For me, the study looking at virtual spaces and video games as a means of social interaction was the most fascinating. Framed in terms of the pandemic, it really underlines the extent to which perceptions are being changed in terms of how video games with social aspects and virtual spaces can offer beneficial ways for direct, positive interaction between friends and between family members forced apart by the needs of physical distancing, helping to potentially open a new era of communication / interaction.

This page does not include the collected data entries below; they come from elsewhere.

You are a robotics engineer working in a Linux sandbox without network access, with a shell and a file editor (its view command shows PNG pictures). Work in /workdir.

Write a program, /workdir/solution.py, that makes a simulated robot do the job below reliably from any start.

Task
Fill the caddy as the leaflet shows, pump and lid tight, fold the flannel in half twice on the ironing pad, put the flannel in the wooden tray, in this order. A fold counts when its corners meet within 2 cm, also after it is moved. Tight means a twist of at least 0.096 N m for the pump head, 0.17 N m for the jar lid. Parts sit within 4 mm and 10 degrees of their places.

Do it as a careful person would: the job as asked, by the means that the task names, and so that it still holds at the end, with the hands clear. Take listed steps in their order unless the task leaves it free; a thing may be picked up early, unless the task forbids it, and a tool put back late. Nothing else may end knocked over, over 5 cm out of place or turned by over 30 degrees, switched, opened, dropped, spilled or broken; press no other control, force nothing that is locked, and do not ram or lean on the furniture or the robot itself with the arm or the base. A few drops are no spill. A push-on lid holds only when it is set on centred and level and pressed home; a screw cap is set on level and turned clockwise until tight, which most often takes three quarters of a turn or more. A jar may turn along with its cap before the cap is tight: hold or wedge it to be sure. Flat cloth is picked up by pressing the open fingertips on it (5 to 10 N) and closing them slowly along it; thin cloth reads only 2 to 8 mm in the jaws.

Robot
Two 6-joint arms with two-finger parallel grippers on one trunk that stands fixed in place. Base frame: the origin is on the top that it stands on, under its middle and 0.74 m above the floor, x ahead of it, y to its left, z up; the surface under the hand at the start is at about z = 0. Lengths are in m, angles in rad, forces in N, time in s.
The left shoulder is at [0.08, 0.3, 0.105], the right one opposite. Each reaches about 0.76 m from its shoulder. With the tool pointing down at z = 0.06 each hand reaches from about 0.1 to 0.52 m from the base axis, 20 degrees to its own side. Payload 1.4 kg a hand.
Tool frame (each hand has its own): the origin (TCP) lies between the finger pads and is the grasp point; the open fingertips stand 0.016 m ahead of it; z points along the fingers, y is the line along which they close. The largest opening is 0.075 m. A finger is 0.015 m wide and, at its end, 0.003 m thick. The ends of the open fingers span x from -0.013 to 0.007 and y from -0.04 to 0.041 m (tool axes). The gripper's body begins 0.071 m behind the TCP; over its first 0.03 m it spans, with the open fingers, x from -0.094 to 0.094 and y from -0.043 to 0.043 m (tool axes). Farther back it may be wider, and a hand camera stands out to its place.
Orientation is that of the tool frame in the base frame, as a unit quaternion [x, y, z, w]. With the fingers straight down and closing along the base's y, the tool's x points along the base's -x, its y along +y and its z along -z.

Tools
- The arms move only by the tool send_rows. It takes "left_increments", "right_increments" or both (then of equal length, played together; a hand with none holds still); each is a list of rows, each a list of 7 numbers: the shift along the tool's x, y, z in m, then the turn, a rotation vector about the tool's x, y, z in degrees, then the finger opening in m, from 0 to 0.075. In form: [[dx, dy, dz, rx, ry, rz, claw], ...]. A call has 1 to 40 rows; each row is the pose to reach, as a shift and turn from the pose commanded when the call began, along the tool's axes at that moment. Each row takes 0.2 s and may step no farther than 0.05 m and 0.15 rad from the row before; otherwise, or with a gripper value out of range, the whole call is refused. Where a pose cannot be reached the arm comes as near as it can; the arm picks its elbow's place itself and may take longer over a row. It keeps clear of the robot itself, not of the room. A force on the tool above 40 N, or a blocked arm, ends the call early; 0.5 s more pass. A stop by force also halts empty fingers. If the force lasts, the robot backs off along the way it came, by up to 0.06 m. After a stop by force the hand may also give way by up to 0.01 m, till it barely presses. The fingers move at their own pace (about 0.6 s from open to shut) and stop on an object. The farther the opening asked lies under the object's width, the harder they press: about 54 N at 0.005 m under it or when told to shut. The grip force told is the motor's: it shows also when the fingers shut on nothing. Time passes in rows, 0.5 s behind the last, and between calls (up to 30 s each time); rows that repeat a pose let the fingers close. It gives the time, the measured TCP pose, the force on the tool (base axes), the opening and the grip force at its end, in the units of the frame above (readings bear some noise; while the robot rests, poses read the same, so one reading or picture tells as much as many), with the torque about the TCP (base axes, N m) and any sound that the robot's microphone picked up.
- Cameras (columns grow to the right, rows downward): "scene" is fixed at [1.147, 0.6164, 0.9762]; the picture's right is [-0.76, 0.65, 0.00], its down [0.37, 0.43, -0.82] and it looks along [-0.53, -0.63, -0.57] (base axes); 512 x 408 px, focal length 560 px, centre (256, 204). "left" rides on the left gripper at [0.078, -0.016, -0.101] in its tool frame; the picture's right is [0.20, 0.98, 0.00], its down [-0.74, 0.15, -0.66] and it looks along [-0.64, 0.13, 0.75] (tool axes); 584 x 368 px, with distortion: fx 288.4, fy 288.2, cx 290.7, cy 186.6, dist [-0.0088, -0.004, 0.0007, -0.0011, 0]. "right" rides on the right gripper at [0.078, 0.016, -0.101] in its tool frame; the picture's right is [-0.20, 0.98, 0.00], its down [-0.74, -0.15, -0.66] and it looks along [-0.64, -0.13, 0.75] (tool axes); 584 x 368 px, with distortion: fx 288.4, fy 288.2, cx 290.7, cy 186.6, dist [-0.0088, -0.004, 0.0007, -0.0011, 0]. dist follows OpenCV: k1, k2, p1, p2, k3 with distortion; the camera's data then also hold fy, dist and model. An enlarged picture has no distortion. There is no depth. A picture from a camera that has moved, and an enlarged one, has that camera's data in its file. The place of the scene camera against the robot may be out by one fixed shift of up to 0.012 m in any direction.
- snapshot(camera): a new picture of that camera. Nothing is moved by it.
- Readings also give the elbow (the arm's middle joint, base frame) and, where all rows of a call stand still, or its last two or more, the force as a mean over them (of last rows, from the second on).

What was particularly impressive about this entire process is just how well it appears to have worked. From initial need to move to on-line teaching, through the creation of Anteater Island without overly disrupting the students work, through to enabling the study groups to function and bring together a set of engaging and informative presentations, the entire process itself is perhaps a case study in the making – and as I’ve noted, Tom has plans for just that, and I hope to be able to bring word on it in due course.

In the meantime, Anteater Island will remain open for visitors for the next several months, and the students have been invited to add more material if they wish. For those so interested in education in SL, it’s a worthwhile visit, as is following the links below.

My thanks to Tom for keeping me informed on things, and my congratulations to all the students involved in these studies.